Stephen King 2013 in Hamburg. Foto: Maja Hitij

Wenn Stephen King eine der unsympathischsten Figuren seines neuen Romans „Der Outsider“ als „wahrscheinlich ein Wähler Donald Trumps“ charakterisiert, ist jedem klar, wo sich der 70-jährige Erfolgsautor politisch einordnet. Sofern man das nicht vorher schon wusste.

In seinem ersten Roman seit dem Amtsantritt desn US-Präsidenten hat King eine Horrorgeschichte im von ihm favorisierten Kleinstadtmilieu geschrieben, aber dabei die Gegenwartsgesellschaft im Ganzen im Auge behalten.

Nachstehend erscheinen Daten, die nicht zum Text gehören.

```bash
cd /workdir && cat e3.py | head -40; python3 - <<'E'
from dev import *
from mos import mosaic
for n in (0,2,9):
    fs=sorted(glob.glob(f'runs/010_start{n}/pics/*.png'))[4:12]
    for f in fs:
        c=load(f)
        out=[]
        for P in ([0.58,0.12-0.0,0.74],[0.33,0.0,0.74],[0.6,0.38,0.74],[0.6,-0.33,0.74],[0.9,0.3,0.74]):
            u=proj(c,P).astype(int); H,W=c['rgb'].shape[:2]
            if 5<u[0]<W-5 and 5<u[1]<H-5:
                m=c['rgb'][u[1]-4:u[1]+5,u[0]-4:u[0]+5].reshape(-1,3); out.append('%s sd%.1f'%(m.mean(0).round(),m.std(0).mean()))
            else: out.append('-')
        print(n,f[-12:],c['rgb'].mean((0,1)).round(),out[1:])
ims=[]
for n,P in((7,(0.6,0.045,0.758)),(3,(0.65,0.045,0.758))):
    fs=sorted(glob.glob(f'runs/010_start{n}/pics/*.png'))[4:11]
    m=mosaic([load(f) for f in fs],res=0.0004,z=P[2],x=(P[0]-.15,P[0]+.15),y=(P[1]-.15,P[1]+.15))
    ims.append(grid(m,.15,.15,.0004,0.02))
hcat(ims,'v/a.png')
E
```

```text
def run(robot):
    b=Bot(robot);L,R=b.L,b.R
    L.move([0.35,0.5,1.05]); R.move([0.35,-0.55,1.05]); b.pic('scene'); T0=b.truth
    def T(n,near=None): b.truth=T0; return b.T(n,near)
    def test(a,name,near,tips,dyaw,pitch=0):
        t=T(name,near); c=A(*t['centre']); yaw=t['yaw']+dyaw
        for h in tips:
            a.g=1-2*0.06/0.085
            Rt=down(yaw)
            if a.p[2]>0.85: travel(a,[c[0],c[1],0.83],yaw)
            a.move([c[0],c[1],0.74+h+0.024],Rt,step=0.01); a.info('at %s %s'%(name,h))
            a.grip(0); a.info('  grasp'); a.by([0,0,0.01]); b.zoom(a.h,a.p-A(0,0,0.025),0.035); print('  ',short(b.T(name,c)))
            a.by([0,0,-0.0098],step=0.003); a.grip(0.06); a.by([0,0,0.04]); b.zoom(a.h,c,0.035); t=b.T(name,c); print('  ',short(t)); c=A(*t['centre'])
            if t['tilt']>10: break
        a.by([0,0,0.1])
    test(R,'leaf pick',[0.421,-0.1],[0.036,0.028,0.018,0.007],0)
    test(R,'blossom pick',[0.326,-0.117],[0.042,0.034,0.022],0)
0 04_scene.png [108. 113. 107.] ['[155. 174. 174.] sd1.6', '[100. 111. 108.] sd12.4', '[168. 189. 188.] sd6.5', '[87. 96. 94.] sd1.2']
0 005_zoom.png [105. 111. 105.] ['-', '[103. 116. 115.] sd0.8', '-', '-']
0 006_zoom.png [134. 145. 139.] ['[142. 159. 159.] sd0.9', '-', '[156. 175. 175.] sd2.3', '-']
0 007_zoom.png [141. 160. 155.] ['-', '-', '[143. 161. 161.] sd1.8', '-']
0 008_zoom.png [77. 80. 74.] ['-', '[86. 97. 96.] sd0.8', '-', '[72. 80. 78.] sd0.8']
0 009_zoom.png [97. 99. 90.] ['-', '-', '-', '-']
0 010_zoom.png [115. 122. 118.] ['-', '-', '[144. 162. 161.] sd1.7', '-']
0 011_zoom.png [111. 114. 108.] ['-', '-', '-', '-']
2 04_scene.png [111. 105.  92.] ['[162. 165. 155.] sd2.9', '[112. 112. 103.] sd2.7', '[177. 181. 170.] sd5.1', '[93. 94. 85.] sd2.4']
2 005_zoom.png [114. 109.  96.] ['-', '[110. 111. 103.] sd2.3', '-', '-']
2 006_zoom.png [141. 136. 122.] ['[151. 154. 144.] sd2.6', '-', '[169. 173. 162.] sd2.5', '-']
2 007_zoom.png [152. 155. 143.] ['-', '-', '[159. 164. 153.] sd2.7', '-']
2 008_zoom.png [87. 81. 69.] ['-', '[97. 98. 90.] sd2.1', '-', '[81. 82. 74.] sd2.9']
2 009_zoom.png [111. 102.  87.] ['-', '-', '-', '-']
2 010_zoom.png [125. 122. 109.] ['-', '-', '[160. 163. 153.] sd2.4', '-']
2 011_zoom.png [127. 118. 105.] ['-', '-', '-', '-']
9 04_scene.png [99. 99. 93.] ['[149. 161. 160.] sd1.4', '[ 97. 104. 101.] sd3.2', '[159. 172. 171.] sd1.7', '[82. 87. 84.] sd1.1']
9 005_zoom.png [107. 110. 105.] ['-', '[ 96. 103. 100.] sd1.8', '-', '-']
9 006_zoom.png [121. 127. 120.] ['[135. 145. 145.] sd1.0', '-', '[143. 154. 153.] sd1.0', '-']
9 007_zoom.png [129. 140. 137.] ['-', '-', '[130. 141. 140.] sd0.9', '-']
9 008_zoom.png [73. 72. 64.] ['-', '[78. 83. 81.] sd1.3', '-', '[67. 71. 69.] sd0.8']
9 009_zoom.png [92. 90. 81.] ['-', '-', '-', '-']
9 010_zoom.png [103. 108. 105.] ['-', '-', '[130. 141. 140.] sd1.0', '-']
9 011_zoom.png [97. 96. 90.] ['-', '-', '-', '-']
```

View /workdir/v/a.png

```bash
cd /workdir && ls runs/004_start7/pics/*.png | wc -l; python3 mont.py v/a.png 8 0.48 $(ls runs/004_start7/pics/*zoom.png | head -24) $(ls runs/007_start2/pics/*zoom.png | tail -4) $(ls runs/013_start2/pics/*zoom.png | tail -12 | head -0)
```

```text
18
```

Der Durchschnittsmensch (nicht nur im Mittleren Westen der USA, in dem der Roman spielt) kann der Parole „America first“ einiges abgewinnen und hat sie nicht selten für sich auf „Ich zuerst“ heruntergebrochen. Egoismus, die Furcht vor eigener Not, die geradezu obsessive Bereitwilligkeit, einen unter Verdacht stehenden Mitbürger abzuurteilen (auch um von eigenen Problemen abzulenken), sind symptomatisch für die Kleinstadt Flint City im Bundesstaat Oklahoma - und weit darüber hinaus. Das Böse - so der Tenor im „Outsider“ - kommt von innen, Unerklärliches jedoch von außen.

Stephen King wäre nicht Stephen King, wenn er nicht eine Lösung anböte, die übernatürlichen Ursprungs ist, also von außen kommt. Doch bevor der „Outsider“ überhaupt Gestalt annimmt, beschäftigt ein Kapitalverbrechen die Menschen von Flint City: Ein Junge wurde auf grausame Weise sexuell missbraucht und ermordet. Ja schlimmer noch, der Täter - so wird aufgrund der Verletzungen vermutet - hat Teile seines Opfers gegessen. Ausgerechnet der allseits beliebte Coach des heimischen Baseballteams und geachtete Englisch-Lehrer Terry Maitland soll es gewesen sein.

Etliche Zeugen sahen ihn zur Tatzeit und in der Nähe des Tatorts, Fingerabdrücke und DNA-Spuren scheinen den Verdacht zu bestätigen. Unter großem Aufsehen wird der Trainer während eines Spiels seiner Mannschaft in aller Öffentlichkeit festgenommen. Der Fall scheint klar. Staatsanwalt und Polizei, allen voran Detective Ralph Anderson, sind von der Schuld Terrys überzeugt. Nur allzu bereitwillig folgen die meisten Bürger deren Argumenten, obwohl der zweifache Vater ein hieb- und stichfestes Alibi vorweisen und sogar mit einem Fernsehauftritt belegen kann, dass er zum fraglichen Zeitpunkt in einer anderen Stadt war.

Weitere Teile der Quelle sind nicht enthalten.